“And where’ll she be now?” says I.
“Gude kens!” says Doig, with a shrug.
“She’ll have gone home to Lady Allardyce, I’m thinking,” said I.
“That’ll be it,” said he.
“Then I’ll gang there straight,” says I.
“But ye’ll be for a bite or ye go?” said he.
“Neither bite nor sup,” said I. “I had a good waucht of milk in by Ratho.”
“Aweel, aweel,” says Doig. “But ye’ll can leave your horse here and your bags, for it seems we’re to have your up-put.”
“Na, na,” said I. “Tamson’s mear would never be the thing for me, this day of all days.”

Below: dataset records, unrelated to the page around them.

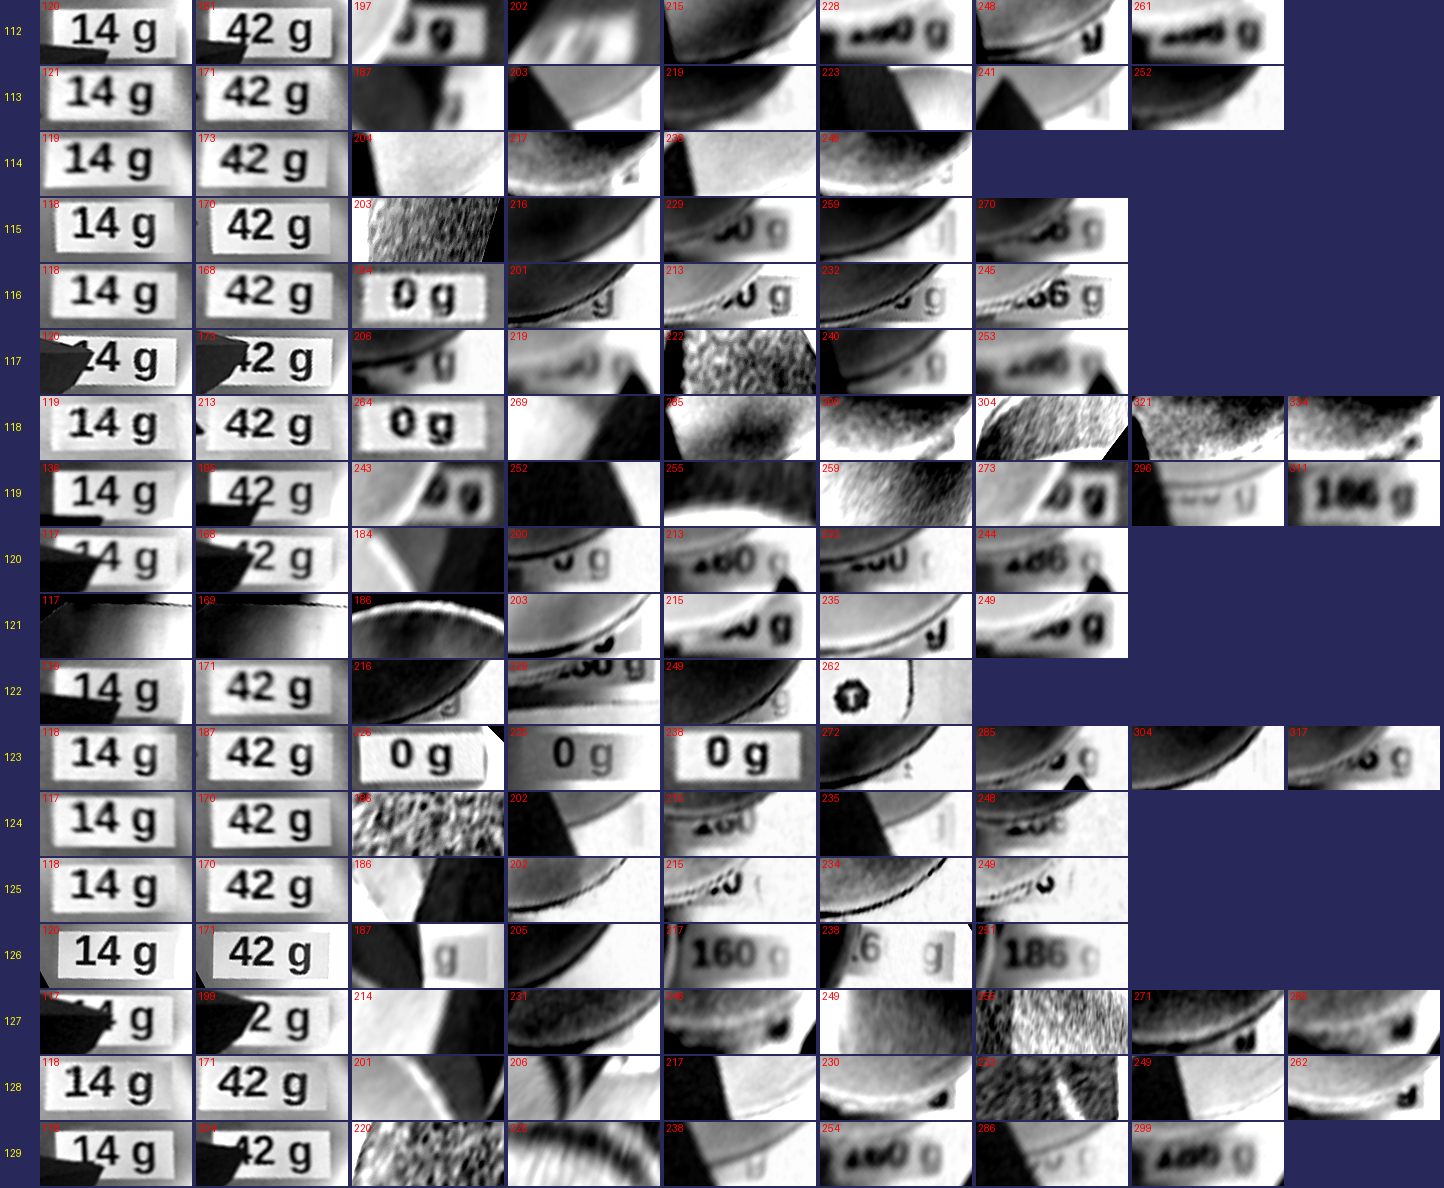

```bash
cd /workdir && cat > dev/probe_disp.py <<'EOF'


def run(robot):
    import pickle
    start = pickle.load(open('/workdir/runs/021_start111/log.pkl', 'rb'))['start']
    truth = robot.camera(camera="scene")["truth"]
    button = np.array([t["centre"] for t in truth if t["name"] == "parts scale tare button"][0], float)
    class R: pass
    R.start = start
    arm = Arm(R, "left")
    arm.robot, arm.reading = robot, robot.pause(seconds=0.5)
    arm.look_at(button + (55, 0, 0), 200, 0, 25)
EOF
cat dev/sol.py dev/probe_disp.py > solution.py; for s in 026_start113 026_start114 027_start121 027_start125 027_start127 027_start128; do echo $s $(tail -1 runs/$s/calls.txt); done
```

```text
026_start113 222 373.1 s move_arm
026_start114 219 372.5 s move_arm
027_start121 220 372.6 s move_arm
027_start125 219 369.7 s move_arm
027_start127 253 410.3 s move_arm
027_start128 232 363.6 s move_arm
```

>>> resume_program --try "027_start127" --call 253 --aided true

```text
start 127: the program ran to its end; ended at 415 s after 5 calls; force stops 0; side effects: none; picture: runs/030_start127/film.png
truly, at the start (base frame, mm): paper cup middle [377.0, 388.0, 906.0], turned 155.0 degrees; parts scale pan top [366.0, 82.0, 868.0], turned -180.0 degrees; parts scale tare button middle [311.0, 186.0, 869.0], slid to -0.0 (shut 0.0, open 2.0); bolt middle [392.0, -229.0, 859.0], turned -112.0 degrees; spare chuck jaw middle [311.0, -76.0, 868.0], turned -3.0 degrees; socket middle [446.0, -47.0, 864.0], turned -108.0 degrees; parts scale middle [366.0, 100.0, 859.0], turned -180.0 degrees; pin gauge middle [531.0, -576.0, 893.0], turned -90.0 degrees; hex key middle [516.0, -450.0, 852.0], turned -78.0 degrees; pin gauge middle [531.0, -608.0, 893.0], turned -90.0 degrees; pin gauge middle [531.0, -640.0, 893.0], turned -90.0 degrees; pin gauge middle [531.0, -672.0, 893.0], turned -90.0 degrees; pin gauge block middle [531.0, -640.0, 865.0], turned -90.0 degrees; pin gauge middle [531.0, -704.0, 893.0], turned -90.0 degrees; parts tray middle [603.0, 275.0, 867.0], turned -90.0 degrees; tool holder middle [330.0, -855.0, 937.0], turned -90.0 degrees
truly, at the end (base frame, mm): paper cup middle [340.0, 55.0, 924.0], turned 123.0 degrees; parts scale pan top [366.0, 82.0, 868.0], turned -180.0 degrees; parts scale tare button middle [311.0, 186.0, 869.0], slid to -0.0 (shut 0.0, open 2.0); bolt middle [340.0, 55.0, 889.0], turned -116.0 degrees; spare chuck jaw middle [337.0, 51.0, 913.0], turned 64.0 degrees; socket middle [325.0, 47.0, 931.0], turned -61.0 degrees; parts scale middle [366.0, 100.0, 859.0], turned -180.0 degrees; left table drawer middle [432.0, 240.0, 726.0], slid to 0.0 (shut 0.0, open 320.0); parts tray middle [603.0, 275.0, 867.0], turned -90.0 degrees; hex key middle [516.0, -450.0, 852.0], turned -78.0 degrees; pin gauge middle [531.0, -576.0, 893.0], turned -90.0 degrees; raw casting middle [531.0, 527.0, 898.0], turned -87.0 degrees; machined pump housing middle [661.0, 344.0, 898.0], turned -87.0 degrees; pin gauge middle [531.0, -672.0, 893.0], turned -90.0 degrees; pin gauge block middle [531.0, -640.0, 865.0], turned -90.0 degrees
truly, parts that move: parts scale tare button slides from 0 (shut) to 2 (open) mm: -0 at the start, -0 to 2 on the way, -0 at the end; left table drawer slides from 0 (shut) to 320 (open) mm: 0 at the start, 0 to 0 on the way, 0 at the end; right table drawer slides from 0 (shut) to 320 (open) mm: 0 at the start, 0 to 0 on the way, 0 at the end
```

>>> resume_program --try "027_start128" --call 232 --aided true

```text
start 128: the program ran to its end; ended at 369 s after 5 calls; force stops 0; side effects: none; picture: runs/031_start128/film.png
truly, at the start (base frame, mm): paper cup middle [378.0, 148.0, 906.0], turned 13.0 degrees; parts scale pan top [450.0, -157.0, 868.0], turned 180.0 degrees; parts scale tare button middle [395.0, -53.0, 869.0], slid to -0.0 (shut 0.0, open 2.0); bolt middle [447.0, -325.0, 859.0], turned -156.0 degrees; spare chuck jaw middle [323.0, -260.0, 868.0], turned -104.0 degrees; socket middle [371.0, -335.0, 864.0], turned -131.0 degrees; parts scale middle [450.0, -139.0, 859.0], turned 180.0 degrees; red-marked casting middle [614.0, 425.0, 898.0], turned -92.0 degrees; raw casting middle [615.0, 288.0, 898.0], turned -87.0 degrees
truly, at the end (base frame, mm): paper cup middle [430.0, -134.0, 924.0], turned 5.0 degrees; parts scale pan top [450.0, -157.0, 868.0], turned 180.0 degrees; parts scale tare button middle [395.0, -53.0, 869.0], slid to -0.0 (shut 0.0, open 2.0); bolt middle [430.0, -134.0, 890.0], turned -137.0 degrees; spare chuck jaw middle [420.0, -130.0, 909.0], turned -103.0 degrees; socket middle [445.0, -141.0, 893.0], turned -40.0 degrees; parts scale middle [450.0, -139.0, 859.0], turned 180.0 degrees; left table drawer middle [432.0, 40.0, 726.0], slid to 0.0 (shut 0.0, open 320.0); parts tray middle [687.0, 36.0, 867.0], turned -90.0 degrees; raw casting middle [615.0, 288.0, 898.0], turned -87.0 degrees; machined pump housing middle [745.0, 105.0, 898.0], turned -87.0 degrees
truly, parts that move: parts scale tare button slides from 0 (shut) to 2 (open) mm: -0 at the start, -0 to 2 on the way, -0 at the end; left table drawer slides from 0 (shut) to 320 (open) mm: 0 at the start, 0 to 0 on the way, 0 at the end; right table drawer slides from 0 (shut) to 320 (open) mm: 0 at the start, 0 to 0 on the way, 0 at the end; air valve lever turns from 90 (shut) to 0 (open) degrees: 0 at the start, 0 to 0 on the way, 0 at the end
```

Doig speaking somewhat broad, I had been led by imitation into an accent much more countrified than I was usually careful to affect, a good deal broader indeed than I have written it down; and I was the more ashamed when another voice joined in behind me with a scrap of a ballad:
“Gae saddle me the bonny
Gae saddle sune and mak’ him ready,
For I will down the Gatehope-slack,
And a’ to see my bonny leddy.”
The young lady, when I turned to her, stood in a morning gown, and her hands muffled in the same, as if to hold me at a distance. Yet I could not but think there was kindness in the eye with which she saw me.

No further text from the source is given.